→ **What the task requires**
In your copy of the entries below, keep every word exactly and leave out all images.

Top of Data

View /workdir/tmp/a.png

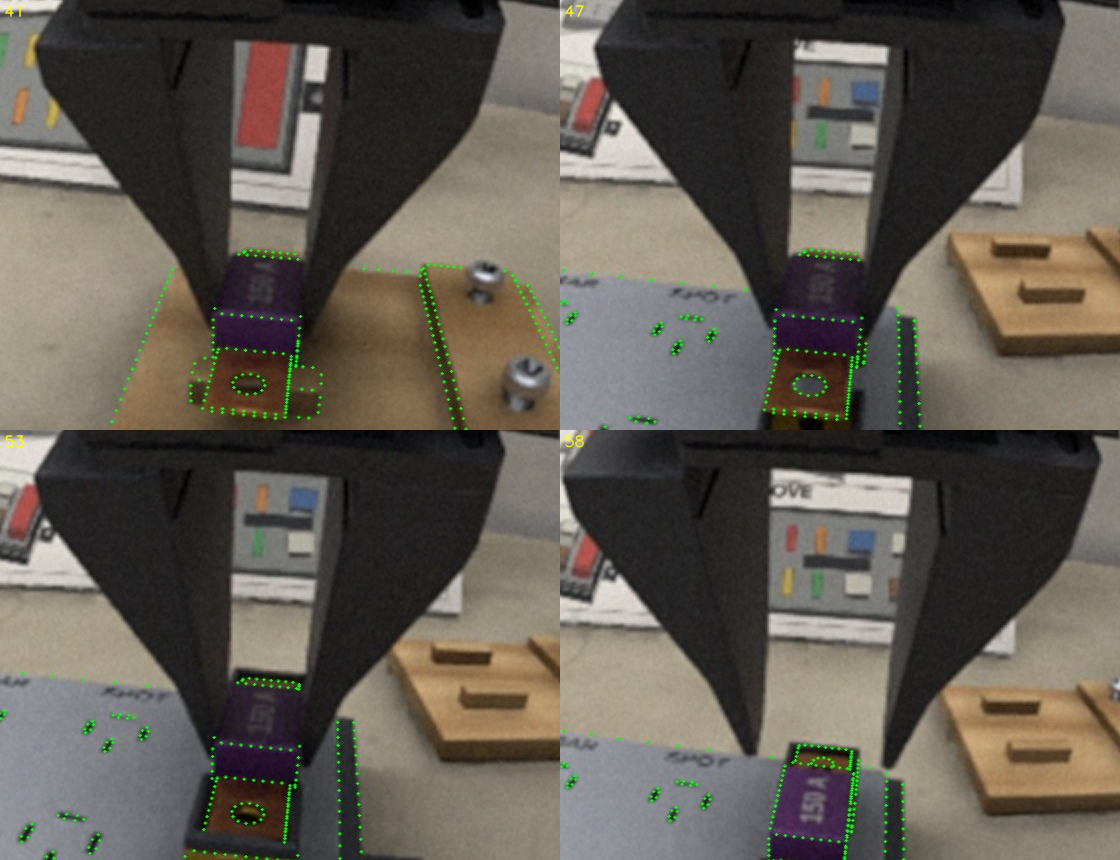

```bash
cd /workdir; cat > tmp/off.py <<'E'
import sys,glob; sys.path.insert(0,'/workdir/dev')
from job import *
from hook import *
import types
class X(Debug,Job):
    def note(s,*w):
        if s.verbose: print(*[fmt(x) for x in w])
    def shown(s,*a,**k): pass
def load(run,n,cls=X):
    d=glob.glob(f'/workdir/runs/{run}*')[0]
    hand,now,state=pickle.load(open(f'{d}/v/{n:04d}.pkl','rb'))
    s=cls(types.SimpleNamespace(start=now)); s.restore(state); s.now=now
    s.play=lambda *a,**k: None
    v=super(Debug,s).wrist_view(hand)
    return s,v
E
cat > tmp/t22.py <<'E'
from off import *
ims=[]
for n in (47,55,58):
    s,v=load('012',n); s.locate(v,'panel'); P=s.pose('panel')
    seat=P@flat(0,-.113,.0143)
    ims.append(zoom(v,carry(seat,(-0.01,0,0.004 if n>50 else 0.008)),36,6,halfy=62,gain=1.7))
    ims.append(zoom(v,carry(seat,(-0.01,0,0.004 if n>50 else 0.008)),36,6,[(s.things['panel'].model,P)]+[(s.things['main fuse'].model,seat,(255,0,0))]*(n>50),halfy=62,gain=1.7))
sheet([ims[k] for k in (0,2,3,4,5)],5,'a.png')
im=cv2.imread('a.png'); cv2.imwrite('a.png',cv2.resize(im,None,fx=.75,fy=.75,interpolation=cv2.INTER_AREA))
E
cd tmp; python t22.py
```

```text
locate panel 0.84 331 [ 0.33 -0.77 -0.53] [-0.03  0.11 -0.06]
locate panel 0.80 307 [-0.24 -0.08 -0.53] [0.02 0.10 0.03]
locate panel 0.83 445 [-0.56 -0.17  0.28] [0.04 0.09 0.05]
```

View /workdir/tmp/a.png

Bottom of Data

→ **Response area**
View /workdir/tmp/a.png


```bash
cd /workdir; cat > tmp/off.py <<'E'
import sys,glob; sys.path.insert(0,'/workdir/dev')
from job import *
from hook import *
import types
class X(Debug,Job):
    def note(s,*w):
        if s.verbose: print(*[fmt(x) for x in w])
    def shown(s,*a,**k): pass
def load(run,n,cls=X):
    d=glob.glob(f'/workdir/runs/{run}*')[0]
    hand,now,state=pickle.load(open(f'{d}/v/{n:04d}.pkl','rb'))
    s=cls(types.SimpleNamespace(start=now)); s.restore(state); s.now=now
    s.play=lambda *a,**k: None
    v=super(Debug,s).wrist_view(hand)
    return s,v
E
cat > tmp/t22.py <<'E'
from off import *
ims=[]
for n in (47,55,58):
    s,v=load('012',n); s.locate(v,'panel'); P=s.pose('panel')
    seat=P@flat(0,-.113,.0143)
    ims.append(zoom(v,carry(seat,(-0.01,0,0.004 if n>50 else 0.008)),36,6,halfy=62,gain=1.7))
    ims.append(zoom(v,carry(seat,(-0.01,0,0.004 if n>50 else 0.008)),36,6,[(s.things['panel'].model,P)]+[(s.things['main fuse'].model,seat,(255,0,0))]*(n>50),halfy=62,gain=1.7))
sheet([ims[k] for k in (0,2,3,4,5)],5,'a.png')
im=cv2.imread('a.png'); cv2.imwrite('a.png',cv2.resize(im,None,fx=.75,fy=.75,interpolation=cv2.INTER_AREA))
E
cd tmp; python t22.py
```

```text
locate panel 0.84 331 [ 0.33 -0.77 -0.53] [-0.03  0.11 -0.06]
locate panel 0.80 307 [-0.24 -0.08 -0.53] [0.02 0.10 0.03]
locate panel 0.83 445 [-0.56 -0.17  0.28] [0.04 0.09 0.05]
```

View /workdir/tmp/a.png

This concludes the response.